If your action of $C_2$ is non-trivial, there are only the obvious three: trivial subgroup $\lbrace 1\rbrace$; whole group $G$; and the $A_5\times A_5$ subgroup.

To see this, let $H=A_5\times A_5$ and $K$ be a copy of the $C_2$. If $N$ is a normal subgroup of your group, then $N\cap H$ is a normal subgroup of both $H$ and $G$. Because it is normal in $H$ - and $H$ is semisimple - $N\cap H$ is either all of $H$; trivial; or one of the $A_5$ factors. If it's all of $H$, that case is easy. If it's trivial, then $N$ is a conjugate of $K$, and that can't happen. If it's just one $A_5$ factor, it won't be normalized by $K$, contradicting that $N\cap H$ is normal in $G$.

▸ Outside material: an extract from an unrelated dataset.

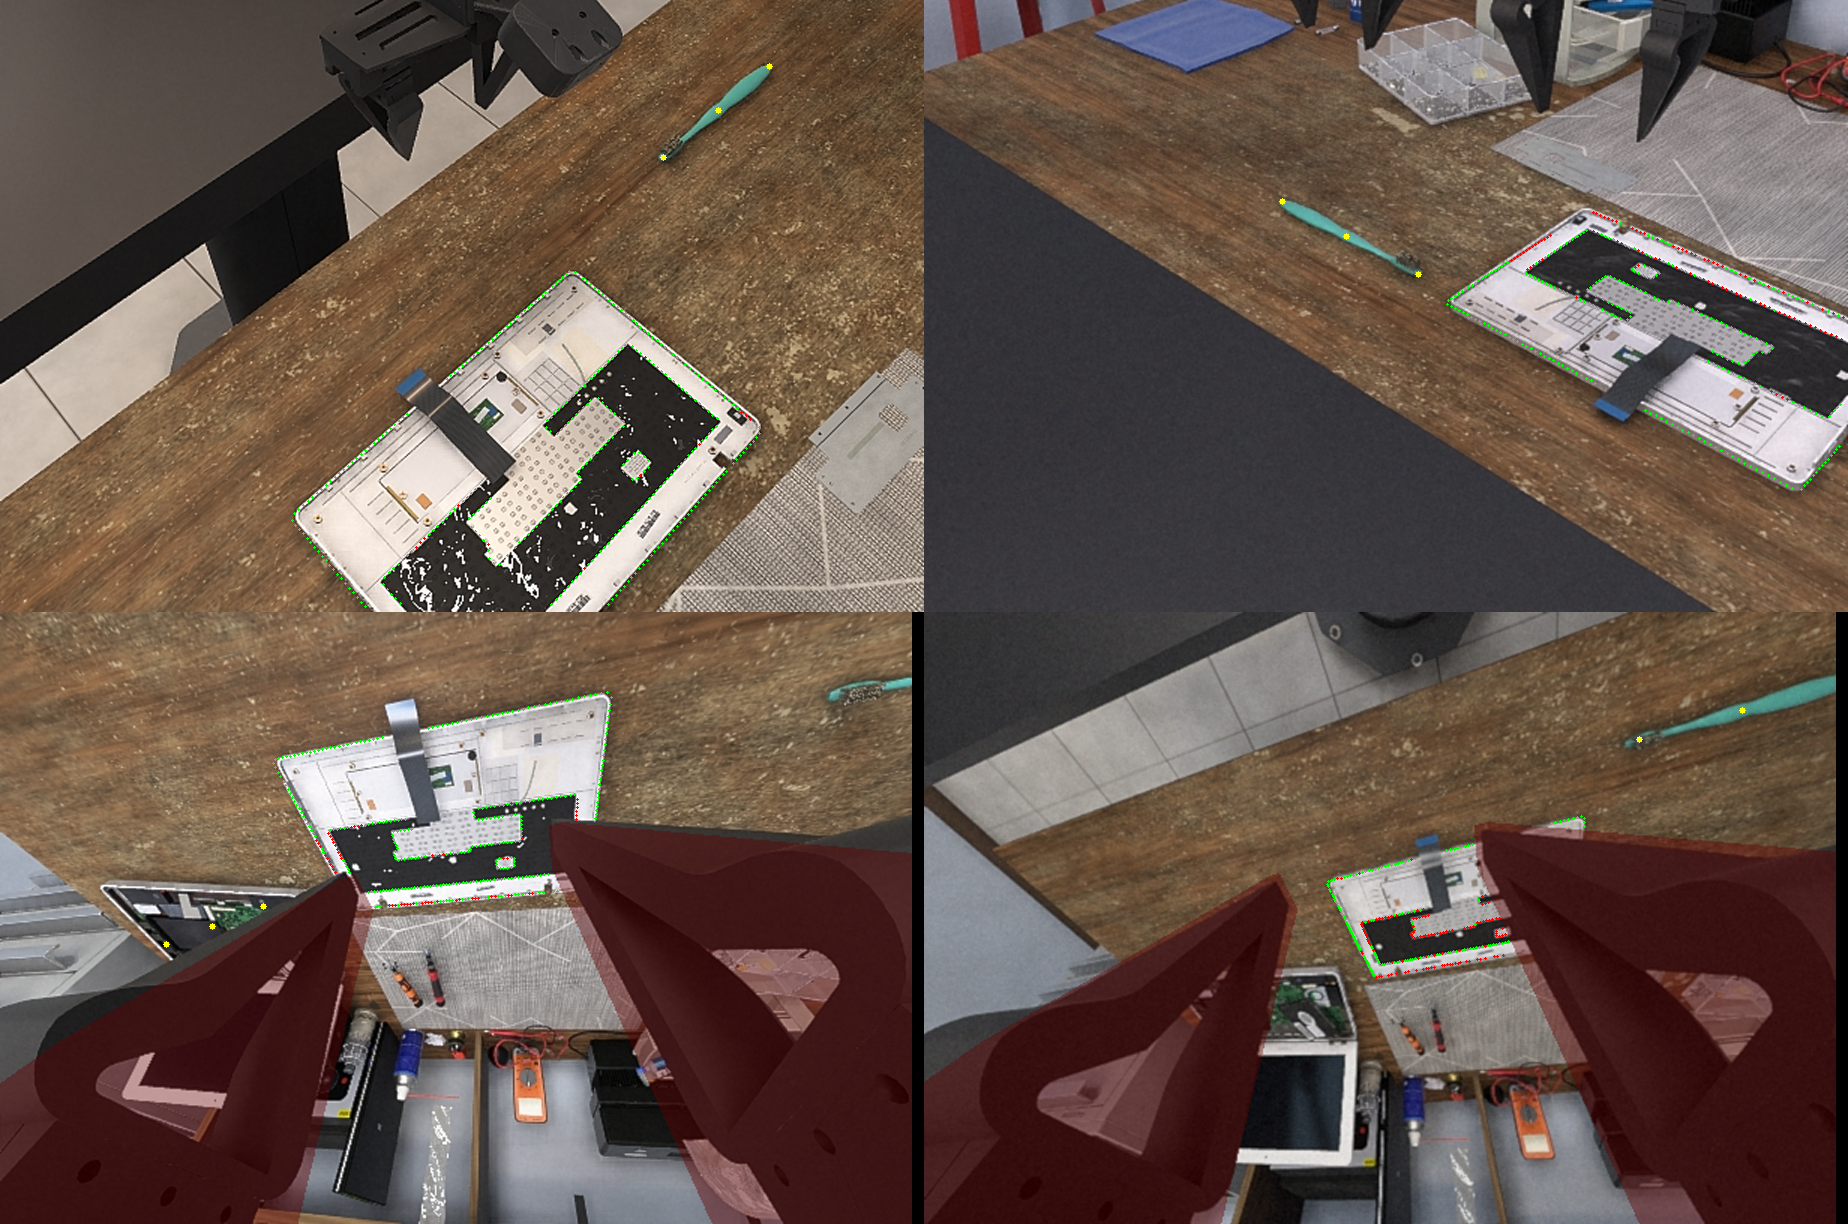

I am unclear on what GAP code you used, but the following works for me:

a:=AlternatingGroup(5);
k:=CyclicGroup(2);
g:=WreathProduct(a,k);
NormalSubgroups(g);

Answer 2

You are correct that the only normal subgroups of $G^n$ are as you describe when $G$ is simple and nonabelian:

Proposition. If $G$ is nonabelian and simple, $n\geq 1$, and $N\triangleleft G^n$, then $N=H_1\times\cdots \times H_n$, where $H_i=\{1\}$ or $H_i=G$ for each $i$.

Proof. The projection of $N$ onto the $n$th component is normal in $G$, hence is either $\{1\}$ or all of $G$. Since $N$ is a subgroup of $\pi_1(N)\times\cdots\times \pi_n(N)$, we may assume that all projections are equal to $G$, and prove that $N=G^n$.

Let $g\in G$, and let $(g,g_2,\ldots,g_n)\in N$ be an element with first coordinate equal to $g$. For every $x\in G$ we have $$[(g,g_2,\ldots,g_n),(x,1,\ldots,1)] = ([g,x],1,\ldots,1)\in N;$$ thus, $[G,G]\times\{1\}\times\cdots\times\{1\}\subseteq N$; since $[G,G]=G$, it follows that $N$ contains $G\times\{1\}\times\cdots\times \{1\}$. Similar arguments show $N$ contain the $i$th copy of $G$ for each $i$, so $N=G\times\cdots\times G$. $\Box$

Now, for the problem you have, you want to look at $(A_5\times A_5)\rtimes C_2$. If $N$ is normal, then $N\cap (A_5\times A_5) \triangleleft A_5\times A_5$, so the intersection is either trivial, equal to $A_5\times\{1\}$, to $\{1\}\times A_5$, or $N$ contains $A_5\times A_5$. In the latter case, $N=A_5\times A_5$ or $N=(A_5\times A_5)\rtimes C_2$.

If $A_5\times\{1\}\subseteq N$, then for every $g\in A_5$ we have $$((1,1),1)((g,1),0)((1,1),1) =((1,g),1)\in N$$ hence we would have $A_5\times A_5\subseteq N$; symmetrically if $\{1\}\times A_5\subseteq N$.

So we are left with the case in which $N\cap (A_5\times A_5)=\{1\}$.

If $((x,y),1)\in N$, then $$((x^{-1},y^{-1}),0)((x,y),1)((x,y),0) = ((1,1),1)((x,y),1) = ((y,x),1)\in N$$ and therefore, $((x,y),1)((y,x),1) = ((x^2,y^2),0)\in N$. Therefore, $x^2=y^2=1$. So any nontrivial element of $N$ must have $A_5\times A_5$ coordinate of exponent $2$. But if $((x,y),1)\in N$ with $x\neq 1$, then there exists $z\in A_5$ such that $xz$ is not of order $2$; then $$((z,1),0)((x,y),1)((z^{-1},1),0) = ((zx,y),1)((z^{-1},1),0) = ((xz,yz^{-1}),1)\in N$$ which contradicts our computations above. Thus, no element of $N$ can have nontrivial $A_5\times A_5$ component. But then $N=\{1\}$ or $N=C_2$, and $C_2$ is not normal in $(A_5\times A_5)\rtimes C_2$. Thus, $N$ is trivial.

So it seems to me that the only three normal subgroups of $(A_5\times A_5)\rtimes C_2$ (with the nontrivial action) are the trivial subgroup, $A_5\times A_5$, and the whole group.